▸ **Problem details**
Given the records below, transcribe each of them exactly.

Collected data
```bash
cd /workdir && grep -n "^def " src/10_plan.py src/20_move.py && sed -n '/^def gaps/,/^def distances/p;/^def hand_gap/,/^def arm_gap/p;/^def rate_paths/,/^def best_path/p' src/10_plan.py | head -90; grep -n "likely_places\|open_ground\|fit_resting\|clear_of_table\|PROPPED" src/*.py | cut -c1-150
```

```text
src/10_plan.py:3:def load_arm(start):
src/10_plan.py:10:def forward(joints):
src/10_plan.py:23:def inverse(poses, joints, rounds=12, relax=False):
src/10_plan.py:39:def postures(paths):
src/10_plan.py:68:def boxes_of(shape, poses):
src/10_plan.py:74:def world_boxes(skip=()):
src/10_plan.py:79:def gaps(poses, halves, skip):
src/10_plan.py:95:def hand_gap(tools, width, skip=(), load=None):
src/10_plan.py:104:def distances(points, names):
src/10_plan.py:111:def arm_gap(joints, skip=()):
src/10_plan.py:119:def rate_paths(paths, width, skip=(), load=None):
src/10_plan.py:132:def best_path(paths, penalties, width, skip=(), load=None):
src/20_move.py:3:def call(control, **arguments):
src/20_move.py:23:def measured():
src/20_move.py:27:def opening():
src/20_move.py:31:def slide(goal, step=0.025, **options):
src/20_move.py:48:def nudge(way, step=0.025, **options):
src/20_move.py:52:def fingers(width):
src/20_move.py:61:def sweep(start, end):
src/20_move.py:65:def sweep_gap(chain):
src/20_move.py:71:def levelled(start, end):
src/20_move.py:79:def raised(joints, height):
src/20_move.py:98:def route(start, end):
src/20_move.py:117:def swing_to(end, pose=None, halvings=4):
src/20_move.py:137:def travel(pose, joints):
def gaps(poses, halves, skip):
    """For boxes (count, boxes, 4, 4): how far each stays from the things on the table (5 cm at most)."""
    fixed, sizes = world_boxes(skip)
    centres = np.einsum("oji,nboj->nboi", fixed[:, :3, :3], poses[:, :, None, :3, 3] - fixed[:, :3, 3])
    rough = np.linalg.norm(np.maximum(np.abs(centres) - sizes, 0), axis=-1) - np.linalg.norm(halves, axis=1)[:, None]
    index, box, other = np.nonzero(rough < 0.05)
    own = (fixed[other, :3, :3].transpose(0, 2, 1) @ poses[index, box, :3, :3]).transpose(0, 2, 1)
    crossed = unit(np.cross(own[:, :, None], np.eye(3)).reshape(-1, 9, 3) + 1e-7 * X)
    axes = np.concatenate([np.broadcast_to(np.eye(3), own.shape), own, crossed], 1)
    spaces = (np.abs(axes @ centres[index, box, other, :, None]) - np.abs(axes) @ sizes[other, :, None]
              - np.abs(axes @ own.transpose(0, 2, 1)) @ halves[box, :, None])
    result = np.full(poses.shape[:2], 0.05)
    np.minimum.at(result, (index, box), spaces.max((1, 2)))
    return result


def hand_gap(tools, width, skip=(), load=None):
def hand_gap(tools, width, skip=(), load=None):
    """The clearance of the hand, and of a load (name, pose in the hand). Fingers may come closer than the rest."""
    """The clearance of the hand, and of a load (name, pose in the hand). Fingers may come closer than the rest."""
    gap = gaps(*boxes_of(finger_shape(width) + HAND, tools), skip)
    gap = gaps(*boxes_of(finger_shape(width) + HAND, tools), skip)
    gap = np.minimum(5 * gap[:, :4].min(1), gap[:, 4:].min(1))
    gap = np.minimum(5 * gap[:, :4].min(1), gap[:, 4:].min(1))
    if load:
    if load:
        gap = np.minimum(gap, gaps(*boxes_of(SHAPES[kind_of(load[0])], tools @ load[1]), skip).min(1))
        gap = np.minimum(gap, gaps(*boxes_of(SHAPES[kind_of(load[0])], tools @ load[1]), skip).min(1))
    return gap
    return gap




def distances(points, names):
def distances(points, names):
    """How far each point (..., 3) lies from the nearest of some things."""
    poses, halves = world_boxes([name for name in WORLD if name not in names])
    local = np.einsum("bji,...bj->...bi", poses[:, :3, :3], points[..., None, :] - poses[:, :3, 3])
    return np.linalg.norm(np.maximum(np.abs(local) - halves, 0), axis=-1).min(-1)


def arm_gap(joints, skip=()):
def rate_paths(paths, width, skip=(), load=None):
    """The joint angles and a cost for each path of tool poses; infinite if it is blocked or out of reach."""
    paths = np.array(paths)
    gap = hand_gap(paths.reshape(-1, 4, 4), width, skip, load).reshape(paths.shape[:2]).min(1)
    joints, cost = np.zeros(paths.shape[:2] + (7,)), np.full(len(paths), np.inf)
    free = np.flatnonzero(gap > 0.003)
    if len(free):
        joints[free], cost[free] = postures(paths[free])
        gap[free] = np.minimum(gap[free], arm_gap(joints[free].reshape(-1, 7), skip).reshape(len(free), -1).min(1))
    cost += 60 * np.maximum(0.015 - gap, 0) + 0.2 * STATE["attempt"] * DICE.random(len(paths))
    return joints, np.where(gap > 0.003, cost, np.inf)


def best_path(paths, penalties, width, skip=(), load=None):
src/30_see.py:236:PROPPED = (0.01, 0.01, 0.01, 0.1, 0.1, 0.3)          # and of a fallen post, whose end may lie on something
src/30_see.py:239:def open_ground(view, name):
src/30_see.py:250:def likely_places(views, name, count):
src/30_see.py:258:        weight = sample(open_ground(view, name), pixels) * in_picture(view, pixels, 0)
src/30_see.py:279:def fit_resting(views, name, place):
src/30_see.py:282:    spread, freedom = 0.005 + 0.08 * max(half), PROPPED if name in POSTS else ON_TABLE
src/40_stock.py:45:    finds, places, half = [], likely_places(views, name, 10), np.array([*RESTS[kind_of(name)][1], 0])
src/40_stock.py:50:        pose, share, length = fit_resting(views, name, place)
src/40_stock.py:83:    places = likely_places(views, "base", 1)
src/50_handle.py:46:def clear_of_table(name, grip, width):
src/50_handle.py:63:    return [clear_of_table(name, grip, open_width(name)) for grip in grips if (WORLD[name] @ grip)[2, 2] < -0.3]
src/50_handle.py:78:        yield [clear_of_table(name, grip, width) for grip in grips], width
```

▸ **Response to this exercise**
```bash
cd /workdir && grep -n "^def " src/10_plan.py src/20_move.py && sed -n '/^def gaps/,/^def distances/p;/^def hand_gap/,/^def arm_gap/p;/^def rate_paths/,/^def best_path/p' src/10_plan.py | head -90; grep -n "likely_places\|open_ground\|fit_resting\|clear_of_table\|PROPPED" src/*.py | cut -c1-150
```

```text
src/10_plan.py:3:def load_arm(start):
src/10_plan.py:10:def forward(joints):
src/10_plan.py:23:def inverse(poses, joints, rounds=12, relax=False):
src/10_plan.py:39:def postures(paths):
src/10_plan.py:68:def boxes_of(shape, poses):
src/10_plan.py:74:def world_boxes(skip=()):
src/10_plan.py:79:def gaps(poses, halves, skip):
src/10_plan.py:95:def hand_gap(tools, width, skip=(), load=None):
src/10_plan.py:104:def distances(points, names):
src/10_plan.py:111:def arm_gap(joints, skip=()):
src/10_plan.py:119:def rate_paths(paths, width, skip=(), load=None):
src/10_plan.py:132:def best_path(paths, penalties, width, skip=(), load=None):
src/20_move.py:3:def call(control, **arguments):
src/20_move.py:23:def measured():
src/20_move.py:27:def opening():
src/20_move.py:31:def slide(goal, step=0.025, **options):
src/20_move.py:48:def nudge(way, step=0.025, **options):
src/20_move.py:52:def fingers(width):
src/20_move.py:61:def sweep(start, end):
src/20_move.py:65:def sweep_gap(chain):
src/20_move.py:71:def levelled(start, end):
src/20_move.py:79:def raised(joints, height):
src/20_move.py:98:def route(start, end):
src/20_move.py:117:def swing_to(end, pose=None, halvings=4):
src/20_move.py:137:def travel(pose, joints):
def gaps(poses, halves, skip):
    """For boxes (count, boxes, 4, 4): how far each stays from the things on the table (5 cm at most)."""
    fixed, sizes = world_boxes(skip)
    centres = np.einsum("oji,nboj->nboi", fixed[:, :3, :3], poses[:, :, None, :3, 3] - fixed[:, :3, 3])
    rough = np.linalg.norm(np.maximum(np.abs(centres) - sizes, 0), axis=-1) - np.linalg.norm(halves, axis=1)[:, None]
    index, box, other = np.nonzero(rough < 0.05)
    own = (fixed[other, :3, :3].transpose(0, 2, 1) @ poses[index, box, :3, :3]).transpose(0, 2, 1)
    crossed = unit(np.cross(own[:, :, None], np.eye(3)).reshape(-1, 9, 3) + 1e-7 * X)
    axes = np.concatenate([np.broadcast_to(np.eye(3), own.shape), own, crossed], 1)
    spaces = (np.abs(axes @ centres[index, box, other, :, None]) - np.abs(axes) @ sizes[other, :, None]
              - np.abs(axes @ own.transpose(0, 2, 1)) @ halves[box, :, None])
    result = np.full(poses.shape[:2], 0.05)
    np.minimum.at(result, (index, box), spaces.max((1, 2)))
    return result


def hand_gap(tools, width, skip=(), load=None):
def hand_gap(tools, width, skip=(), load=None):
    """The clearance of the hand, and of a load (name, pose in the hand). Fingers may come closer than the rest."""
    """The clearance of the hand, and of a load (name, pose in the hand). Fingers may come closer than the rest."""
    gap = gaps(*boxes_of(finger_shape(width) + HAND, tools), skip)
    gap = gaps(*boxes_of(finger_shape(width) + HAND, tools), skip)
    gap = np.minimum(5 * gap[:, :4].min(1), gap[:, 4:].min(1))
    gap = np.minimum(5 * gap[:, :4].min(1), gap[:, 4:].min(1))
    if load:
    if load:
        gap = np.minimum(gap, gaps(*boxes_of(SHAPES[kind_of(load[0])], tools @ load[1]), skip).min(1))
        gap = np.minimum(gap, gaps(*boxes_of(SHAPES[kind_of(load[0])], tools @ load[1]), skip).min(1))
    return gap
    return gap




def distances(points, names):
def distances(points, names):
    """How far each point (..., 3) lies from the nearest of some things."""
    poses, halves = world_boxes([name for name in WORLD if name not in names])
    local = np.einsum("bji,...bj->...bi", poses[:, :3, :3], points[..., None, :] - poses[:, :3, 3])
    return np.linalg.norm(np.maximum(np.abs(local) - halves, 0), axis=-1).min(-1)


def arm_gap(joints, skip=()):
def rate_paths(paths, width, skip=(), load=None):
    """The joint angles and a cost for each path of tool poses; infinite if it is blocked or out of reach."""
    paths = np.array(paths)
    gap = hand_gap(paths.reshape(-1, 4, 4), width, skip, load).reshape(paths.shape[:2]).min(1)
    joints, cost = np.zeros(paths.shape[:2] + (7,)), np.full(len(paths), np.inf)
    free = np.flatnonzero(gap > 0.003)
    if len(free):
        joints[free], cost[free] = postures(paths[free])
        gap[free] = np.minimum(gap[free], arm_gap(joints[free].reshape(-1, 7), skip).reshape(len(free), -1).min(1))
    cost += 60 * np.maximum(0.015 - gap, 0) + 0.2 * STATE["attempt"] * DICE.random(len(paths))
    return joints, np.where(gap > 0.003, cost, np.inf)


def best_path(paths, penalties, width, skip=(), load=None):
src/30_see.py:236:PROPPED = (0.01, 0.01, 0.01, 0.1, 0.1, 0.3)          # and of a fallen post, whose end may lie on something
src/30_see.py:239:def open_ground(view, name):
src/30_see.py:250:def likely_places(views, name, count):
src/30_see.py:258:        weight = sample(open_ground(view, name), pixels) * in_picture(view, pixels, 0)
src/30_see.py:279:def fit_resting(views, name, place):
src/30_see.py:282:    spread, freedom = 0.005 + 0.08 * max(half), PROPPED if name in POSTS else ON_TABLE
src/40_stock.py:45:    finds, places, half = [], likely_places(views, name, 10), np.array([*RESTS[kind_of(name)][1], 0])
src/40_stock.py:50:        pose, share, length = fit_resting(views, name, place)
src/40_stock.py:83:    places = likely_places(views, "base", 1)
src/50_handle.py:46:def clear_of_table(name, grip, width):
src/50_handle.py:63:    return [clear_of_table(name, grip, open_width(name)) for grip in grips if (WORLD[name] @ grip)[2, 2] < -0.3]
src/50_handle.py:78:        yield [clear_of_table(name, grip, width) for grip in grips], width
```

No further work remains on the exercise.